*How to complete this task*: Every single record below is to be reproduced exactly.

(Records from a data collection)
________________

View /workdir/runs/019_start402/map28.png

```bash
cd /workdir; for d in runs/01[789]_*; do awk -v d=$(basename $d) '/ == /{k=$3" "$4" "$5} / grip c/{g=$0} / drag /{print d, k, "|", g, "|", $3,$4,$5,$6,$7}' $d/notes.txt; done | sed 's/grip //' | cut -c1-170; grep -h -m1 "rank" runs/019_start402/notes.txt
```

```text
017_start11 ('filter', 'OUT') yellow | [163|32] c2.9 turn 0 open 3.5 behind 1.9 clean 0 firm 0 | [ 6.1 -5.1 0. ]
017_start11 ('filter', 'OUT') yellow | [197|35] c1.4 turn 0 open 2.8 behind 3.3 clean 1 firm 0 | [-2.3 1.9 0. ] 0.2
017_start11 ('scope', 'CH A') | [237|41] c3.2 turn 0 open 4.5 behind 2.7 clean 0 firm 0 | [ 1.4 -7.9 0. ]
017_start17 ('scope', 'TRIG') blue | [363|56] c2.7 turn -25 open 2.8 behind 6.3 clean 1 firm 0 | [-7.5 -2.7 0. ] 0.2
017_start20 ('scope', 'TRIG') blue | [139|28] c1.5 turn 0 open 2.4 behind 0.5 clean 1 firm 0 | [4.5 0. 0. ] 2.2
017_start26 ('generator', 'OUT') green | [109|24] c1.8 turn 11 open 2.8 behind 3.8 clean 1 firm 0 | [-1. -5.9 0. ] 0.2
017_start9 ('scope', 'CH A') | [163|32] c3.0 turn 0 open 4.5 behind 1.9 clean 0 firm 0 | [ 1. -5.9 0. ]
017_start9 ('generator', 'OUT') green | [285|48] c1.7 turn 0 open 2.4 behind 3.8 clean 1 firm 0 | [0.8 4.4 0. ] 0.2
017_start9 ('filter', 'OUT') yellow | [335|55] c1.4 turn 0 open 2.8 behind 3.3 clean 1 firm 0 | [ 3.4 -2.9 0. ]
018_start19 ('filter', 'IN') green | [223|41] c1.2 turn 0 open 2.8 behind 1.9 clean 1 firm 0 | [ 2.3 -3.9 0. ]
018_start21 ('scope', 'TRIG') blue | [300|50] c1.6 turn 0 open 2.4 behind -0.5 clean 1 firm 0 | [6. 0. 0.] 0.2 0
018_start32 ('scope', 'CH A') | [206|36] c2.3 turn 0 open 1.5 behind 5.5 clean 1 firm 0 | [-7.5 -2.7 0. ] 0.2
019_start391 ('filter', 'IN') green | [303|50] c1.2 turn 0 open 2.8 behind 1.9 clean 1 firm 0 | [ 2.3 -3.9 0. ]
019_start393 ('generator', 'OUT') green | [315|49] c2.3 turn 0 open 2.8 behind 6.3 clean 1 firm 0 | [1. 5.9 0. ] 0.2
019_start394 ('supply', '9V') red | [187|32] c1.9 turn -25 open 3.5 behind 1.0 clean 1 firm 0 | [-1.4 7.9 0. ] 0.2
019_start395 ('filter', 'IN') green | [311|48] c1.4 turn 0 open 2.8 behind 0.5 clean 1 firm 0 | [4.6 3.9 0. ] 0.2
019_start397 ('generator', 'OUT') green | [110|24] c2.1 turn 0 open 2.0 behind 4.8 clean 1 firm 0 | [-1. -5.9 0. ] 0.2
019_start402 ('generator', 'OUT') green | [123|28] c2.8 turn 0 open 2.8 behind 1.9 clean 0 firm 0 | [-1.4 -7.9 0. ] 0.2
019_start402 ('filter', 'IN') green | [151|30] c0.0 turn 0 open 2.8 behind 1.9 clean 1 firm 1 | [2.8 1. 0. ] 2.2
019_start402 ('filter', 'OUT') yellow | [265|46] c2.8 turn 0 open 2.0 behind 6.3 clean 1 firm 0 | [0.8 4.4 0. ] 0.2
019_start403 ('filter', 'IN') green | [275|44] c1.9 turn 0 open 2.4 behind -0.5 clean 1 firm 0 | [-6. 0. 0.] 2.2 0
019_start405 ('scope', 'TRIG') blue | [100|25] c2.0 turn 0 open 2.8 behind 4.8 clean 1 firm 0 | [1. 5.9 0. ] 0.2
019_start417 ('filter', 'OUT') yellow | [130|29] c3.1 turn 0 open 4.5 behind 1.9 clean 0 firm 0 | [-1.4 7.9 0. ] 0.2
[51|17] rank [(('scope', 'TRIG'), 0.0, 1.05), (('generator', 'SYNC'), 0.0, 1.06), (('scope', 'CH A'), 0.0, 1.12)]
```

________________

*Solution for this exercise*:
View /workdir/runs/019_start402/map28.png

```bash
cd /workdir; for d in runs/01[789]_*; do awk -v d=$(basename $d) '/ == /{k=$3" "$4" "$5} / grip c/{g=$0} / drag /{print d, k, "|", g, "|", $3,$4,$5,$6,$7}' $d/notes.txt; done | sed 's/grip //' | cut -c1-170; grep -h -m1 "rank" runs/019_start402/notes.txt
```

```text
017_start11 ('filter', 'OUT') yellow | [163|32] c2.9 turn 0 open 3.5 behind 1.9 clean 0 firm 0 | [ 6.1 -5.1 0. ]
017_start11 ('filter', 'OUT') yellow | [197|35] c1.4 turn 0 open 2.8 behind 3.3 clean 1 firm 0 | [-2.3 1.9 0. ] 0.2
017_start11 ('scope', 'CH A') | [237|41] c3.2 turn 0 open 4.5 behind 2.7 clean 0 firm 0 | [ 1.4 -7.9 0. ]
017_start17 ('scope', 'TRIG') blue | [363|56] c2.7 turn -25 open 2.8 behind 6.3 clean 1 firm 0 | [-7.5 -2.7 0. ] 0.2
017_start20 ('scope', 'TRIG') blue | [139|28] c1.5 turn 0 open 2.4 behind 0.5 clean 1 firm 0 | [4.5 0. 0. ] 2.2
017_start26 ('generator', 'OUT') green | [109|24] c1.8 turn 11 open 2.8 behind 3.8 clean 1 firm 0 | [-1. -5.9 0. ] 0.2
017_start9 ('scope', 'CH A') | [163|32] c3.0 turn 0 open 4.5 behind 1.9 clean 0 firm 0 | [ 1. -5.9 0. ]
017_start9 ('generator', 'OUT') green | [285|48] c1.7 turn 0 open 2.4 behind 3.8 clean 1 firm 0 | [0.8 4.4 0. ] 0.2
017_start9 ('filter', 'OUT') yellow | [335|55] c1.4 turn 0 open 2.8 behind 3.3 clean 1 firm 0 | [ 3.4 -2.9 0. ]
018_start19 ('filter', 'IN') green | [223|41] c1.2 turn 0 open 2.8 behind 1.9 clean 1 firm 0 | [ 2.3 -3.9 0. ]
018_start21 ('scope', 'TRIG') blue | [300|50] c1.6 turn 0 open 2.4 behind -0.5 clean 1 firm 0 | [6. 0. 0.] 0.2 0
018_start32 ('scope', 'CH A') | [206|36] c2.3 turn 0 open 1.5 behind 5.5 clean 1 firm 0 | [-7.5 -2.7 0. ] 0.2
019_start391 ('filter', 'IN') green | [303|50] c1.2 turn 0 open 2.8 behind 1.9 clean 1 firm 0 | [ 2.3 -3.9 0. ]
019_start393 ('generator', 'OUT') green | [315|49] c2.3 turn 0 open 2.8 behind 6.3 clean 1 firm 0 | [1. 5.9 0. ] 0.2
019_start394 ('supply', '9V') red | [187|32] c1.9 turn -25 open 3.5 behind 1.0 clean 1 firm 0 | [-1.4 7.9 0. ] 0.2
019_start395 ('filter', 'IN') green | [311|48] c1.4 turn 0 open 2.8 behind 0.5 clean 1 firm 0 | [4.6 3.9 0. ] 0.2
019_start397 ('generator', 'OUT') green | [110|24] c2.1 turn 0 open 2.0 behind 4.8 clean 1 firm 0 | [-1. -5.9 0. ] 0.2
019_start402 ('generator', 'OUT') green | [123|28] c2.8 turn 0 open 2.8 behind 1.9 clean 0 firm 0 | [-1.4 -7.9 0. ] 0.2
019_start402 ('filter', 'IN') green | [151|30] c0.0 turn 0 open 2.8 behind 1.9 clean 1 firm 1 | [2.8 1. 0. ] 2.2
019_start402 ('filter', 'OUT') yellow | [265|46] c2.8 turn 0 open 2.0 behind 6.3 clean 1 firm 0 | [0.8 4.4 0. ] 0.2
019_start403 ('filter', 'IN') green | [275|44] c1.9 turn 0 open 2.4 behind -0.5 clean 1 firm 0 | [-6. 0. 0.] 2.2 0
019_start405 ('scope', 'TRIG') blue | [100|25] c2.0 turn 0 open 2.8 behind 4.8 clean 1 firm 0 | [1. 5.9 0. ] 0.2
019_start417 ('filter', 'OUT') yellow | [130|29] c3.1 turn 0 open 4.5 behind 1.9 clean 0 firm 0 | [-1.4 7.9 0. ] 0.2
[51|17] rank [(('scope', 'TRIG'), 0.0, 1.05), (('generator', 'SYNC'), 0.0, 1.06), (('scope', 'CH A'), 0.0, 1.12)]
```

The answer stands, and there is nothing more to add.